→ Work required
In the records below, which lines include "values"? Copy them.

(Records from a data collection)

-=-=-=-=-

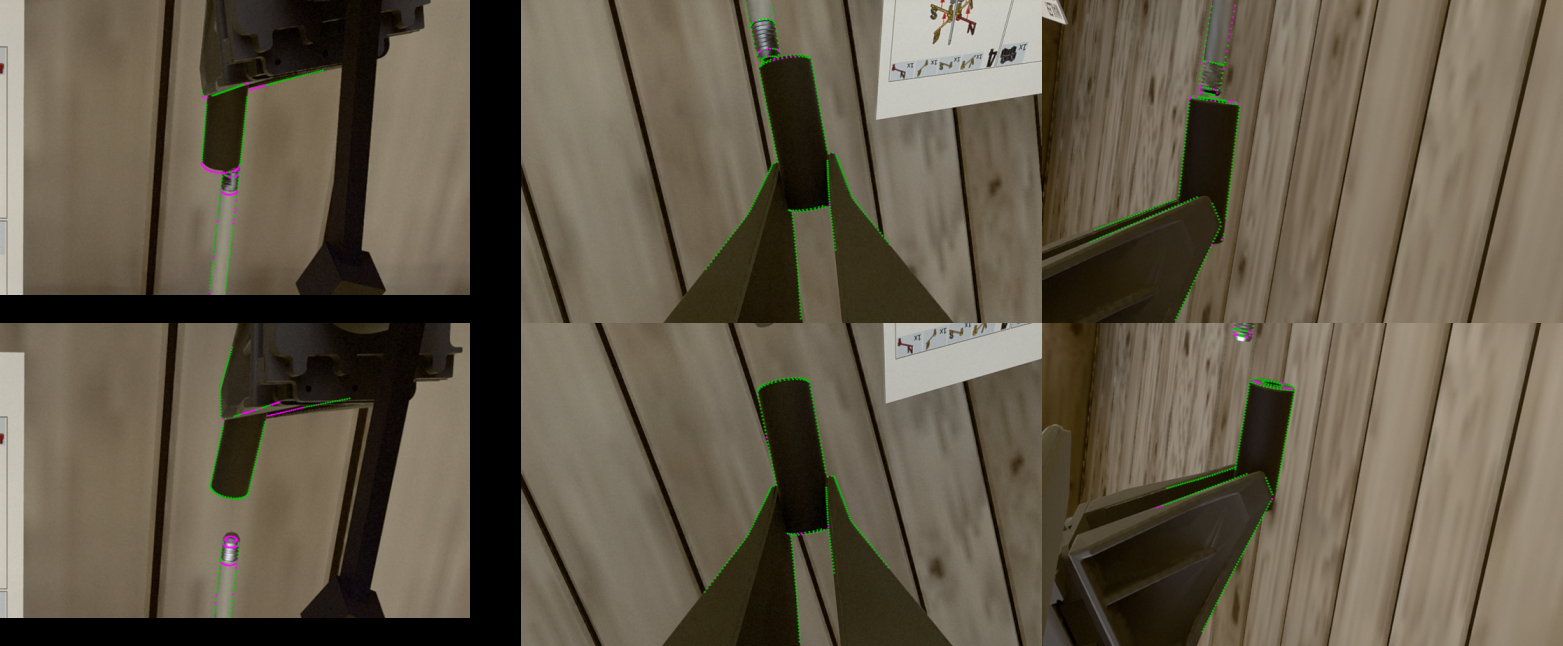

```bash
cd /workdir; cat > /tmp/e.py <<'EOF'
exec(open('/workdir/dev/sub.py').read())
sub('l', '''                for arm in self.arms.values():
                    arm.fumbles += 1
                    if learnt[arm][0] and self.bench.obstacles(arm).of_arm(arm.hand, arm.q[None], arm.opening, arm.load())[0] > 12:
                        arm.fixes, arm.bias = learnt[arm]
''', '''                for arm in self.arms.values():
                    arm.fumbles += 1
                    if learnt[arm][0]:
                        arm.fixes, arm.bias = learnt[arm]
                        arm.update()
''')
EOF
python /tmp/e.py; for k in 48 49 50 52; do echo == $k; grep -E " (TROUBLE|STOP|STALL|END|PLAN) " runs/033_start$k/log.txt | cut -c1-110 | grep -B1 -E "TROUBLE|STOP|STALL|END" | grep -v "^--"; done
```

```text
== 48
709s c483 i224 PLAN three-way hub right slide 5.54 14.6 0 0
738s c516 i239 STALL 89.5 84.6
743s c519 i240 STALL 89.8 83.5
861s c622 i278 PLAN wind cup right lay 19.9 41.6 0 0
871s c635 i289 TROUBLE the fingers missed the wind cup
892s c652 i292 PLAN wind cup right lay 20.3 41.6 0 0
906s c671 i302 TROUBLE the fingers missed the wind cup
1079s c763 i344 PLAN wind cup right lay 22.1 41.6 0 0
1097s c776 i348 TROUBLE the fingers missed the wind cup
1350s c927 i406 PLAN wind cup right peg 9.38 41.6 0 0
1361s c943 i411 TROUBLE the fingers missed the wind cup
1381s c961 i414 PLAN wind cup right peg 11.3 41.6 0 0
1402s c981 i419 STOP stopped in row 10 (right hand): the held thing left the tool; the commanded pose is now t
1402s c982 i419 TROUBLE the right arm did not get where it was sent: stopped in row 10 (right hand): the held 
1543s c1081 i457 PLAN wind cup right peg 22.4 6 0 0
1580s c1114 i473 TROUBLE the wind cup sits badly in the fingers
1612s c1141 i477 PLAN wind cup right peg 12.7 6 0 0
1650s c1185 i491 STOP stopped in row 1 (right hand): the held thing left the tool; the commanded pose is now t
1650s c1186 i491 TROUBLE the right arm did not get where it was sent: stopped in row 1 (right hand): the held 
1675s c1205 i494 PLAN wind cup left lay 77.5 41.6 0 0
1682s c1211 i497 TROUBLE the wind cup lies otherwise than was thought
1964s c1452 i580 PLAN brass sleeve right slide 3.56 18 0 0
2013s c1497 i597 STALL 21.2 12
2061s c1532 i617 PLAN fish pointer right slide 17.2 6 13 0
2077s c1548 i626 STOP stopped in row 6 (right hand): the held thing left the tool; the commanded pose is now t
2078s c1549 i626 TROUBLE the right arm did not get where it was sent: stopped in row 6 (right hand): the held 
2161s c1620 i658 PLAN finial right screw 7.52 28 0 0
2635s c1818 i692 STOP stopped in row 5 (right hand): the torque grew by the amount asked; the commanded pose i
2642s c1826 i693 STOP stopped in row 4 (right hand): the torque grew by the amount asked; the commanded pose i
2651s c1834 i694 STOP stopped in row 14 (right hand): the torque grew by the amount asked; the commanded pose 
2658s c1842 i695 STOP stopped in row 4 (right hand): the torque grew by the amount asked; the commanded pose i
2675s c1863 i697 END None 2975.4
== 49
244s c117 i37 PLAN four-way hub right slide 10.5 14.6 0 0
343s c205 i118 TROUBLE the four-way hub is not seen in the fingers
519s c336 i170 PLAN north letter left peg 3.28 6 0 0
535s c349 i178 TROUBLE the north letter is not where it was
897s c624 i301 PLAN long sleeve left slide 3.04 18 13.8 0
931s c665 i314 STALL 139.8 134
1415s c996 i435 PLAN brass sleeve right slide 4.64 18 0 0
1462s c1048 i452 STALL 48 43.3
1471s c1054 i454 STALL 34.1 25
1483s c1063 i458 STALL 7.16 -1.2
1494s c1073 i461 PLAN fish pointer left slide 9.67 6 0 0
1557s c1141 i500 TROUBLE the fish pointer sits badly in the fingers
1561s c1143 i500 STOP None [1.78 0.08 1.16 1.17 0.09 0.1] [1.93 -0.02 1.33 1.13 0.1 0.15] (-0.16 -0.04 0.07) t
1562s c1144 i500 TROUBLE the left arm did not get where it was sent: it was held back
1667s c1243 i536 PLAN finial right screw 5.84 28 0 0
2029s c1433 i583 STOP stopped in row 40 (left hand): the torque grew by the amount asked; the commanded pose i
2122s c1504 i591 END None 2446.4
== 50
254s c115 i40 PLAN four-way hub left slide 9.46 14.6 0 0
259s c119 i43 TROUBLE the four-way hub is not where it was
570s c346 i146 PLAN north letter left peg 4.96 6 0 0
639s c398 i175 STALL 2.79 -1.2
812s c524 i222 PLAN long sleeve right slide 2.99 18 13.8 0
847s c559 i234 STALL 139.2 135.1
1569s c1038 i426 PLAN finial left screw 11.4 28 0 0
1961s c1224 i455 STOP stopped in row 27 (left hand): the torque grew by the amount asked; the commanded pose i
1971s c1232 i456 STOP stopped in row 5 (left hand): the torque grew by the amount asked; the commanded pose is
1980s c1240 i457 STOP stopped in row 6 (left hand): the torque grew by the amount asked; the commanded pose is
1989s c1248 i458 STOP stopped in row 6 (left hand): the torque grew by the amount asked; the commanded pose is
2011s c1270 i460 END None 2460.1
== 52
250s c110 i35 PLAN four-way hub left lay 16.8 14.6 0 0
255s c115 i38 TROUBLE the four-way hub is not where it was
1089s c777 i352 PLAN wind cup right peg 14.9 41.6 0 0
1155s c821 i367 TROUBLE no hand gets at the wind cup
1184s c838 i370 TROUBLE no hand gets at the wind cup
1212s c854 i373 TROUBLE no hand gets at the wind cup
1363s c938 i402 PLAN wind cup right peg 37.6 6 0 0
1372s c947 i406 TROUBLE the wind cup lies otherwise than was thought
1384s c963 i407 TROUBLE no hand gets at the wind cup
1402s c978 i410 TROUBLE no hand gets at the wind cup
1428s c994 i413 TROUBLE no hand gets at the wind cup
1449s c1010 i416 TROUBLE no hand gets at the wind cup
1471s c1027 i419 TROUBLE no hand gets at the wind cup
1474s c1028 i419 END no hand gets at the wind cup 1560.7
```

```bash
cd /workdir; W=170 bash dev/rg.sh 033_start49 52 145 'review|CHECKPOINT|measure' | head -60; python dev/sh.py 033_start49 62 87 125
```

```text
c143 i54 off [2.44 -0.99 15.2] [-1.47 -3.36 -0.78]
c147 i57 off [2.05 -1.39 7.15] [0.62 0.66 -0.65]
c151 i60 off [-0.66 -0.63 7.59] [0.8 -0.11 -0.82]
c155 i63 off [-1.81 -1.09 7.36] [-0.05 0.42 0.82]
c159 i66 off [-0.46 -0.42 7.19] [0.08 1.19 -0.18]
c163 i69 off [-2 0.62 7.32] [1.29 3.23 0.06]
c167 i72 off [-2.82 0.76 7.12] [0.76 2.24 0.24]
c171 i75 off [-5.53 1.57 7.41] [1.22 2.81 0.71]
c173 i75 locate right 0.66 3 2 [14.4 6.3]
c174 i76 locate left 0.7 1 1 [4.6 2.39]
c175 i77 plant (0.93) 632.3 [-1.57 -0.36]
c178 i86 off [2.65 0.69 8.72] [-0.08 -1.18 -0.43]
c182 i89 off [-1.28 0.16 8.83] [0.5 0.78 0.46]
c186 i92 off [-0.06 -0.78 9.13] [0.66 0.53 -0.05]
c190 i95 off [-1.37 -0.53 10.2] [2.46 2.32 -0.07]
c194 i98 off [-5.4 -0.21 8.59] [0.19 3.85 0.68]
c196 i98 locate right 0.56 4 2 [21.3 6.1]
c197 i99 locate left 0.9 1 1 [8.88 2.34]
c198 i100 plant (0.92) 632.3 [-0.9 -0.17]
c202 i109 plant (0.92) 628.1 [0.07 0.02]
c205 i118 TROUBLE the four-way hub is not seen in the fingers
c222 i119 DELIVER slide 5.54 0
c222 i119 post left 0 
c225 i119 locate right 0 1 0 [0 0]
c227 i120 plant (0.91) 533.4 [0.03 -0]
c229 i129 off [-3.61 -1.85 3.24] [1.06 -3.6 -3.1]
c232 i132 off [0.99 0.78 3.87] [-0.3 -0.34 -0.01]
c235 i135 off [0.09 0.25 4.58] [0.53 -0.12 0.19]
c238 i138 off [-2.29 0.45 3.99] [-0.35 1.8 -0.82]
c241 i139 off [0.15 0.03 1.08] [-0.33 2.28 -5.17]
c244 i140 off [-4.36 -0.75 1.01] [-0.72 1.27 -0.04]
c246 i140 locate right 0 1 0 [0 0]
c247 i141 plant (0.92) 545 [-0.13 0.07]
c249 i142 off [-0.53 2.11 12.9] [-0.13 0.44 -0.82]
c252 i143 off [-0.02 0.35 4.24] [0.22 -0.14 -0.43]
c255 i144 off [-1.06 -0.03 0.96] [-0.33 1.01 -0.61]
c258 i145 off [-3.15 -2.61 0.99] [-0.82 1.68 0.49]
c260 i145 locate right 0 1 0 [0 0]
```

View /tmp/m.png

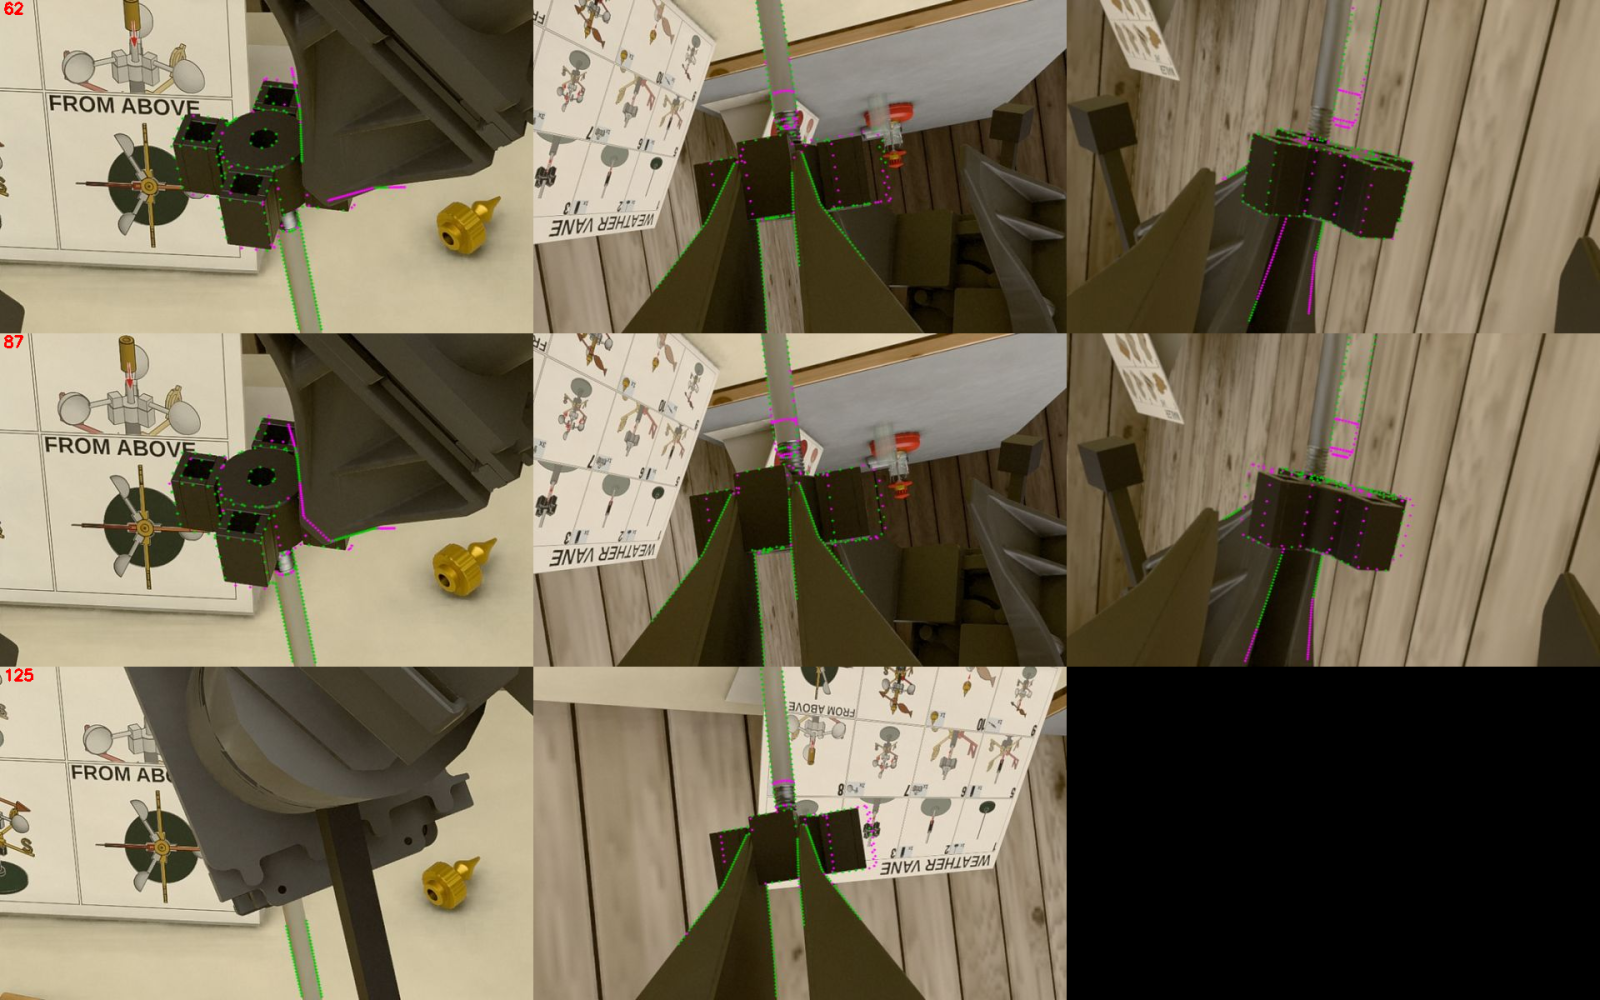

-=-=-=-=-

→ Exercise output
sub('l', '''                for arm in self.arms.values():
''', '''                for arm in self.arms.values():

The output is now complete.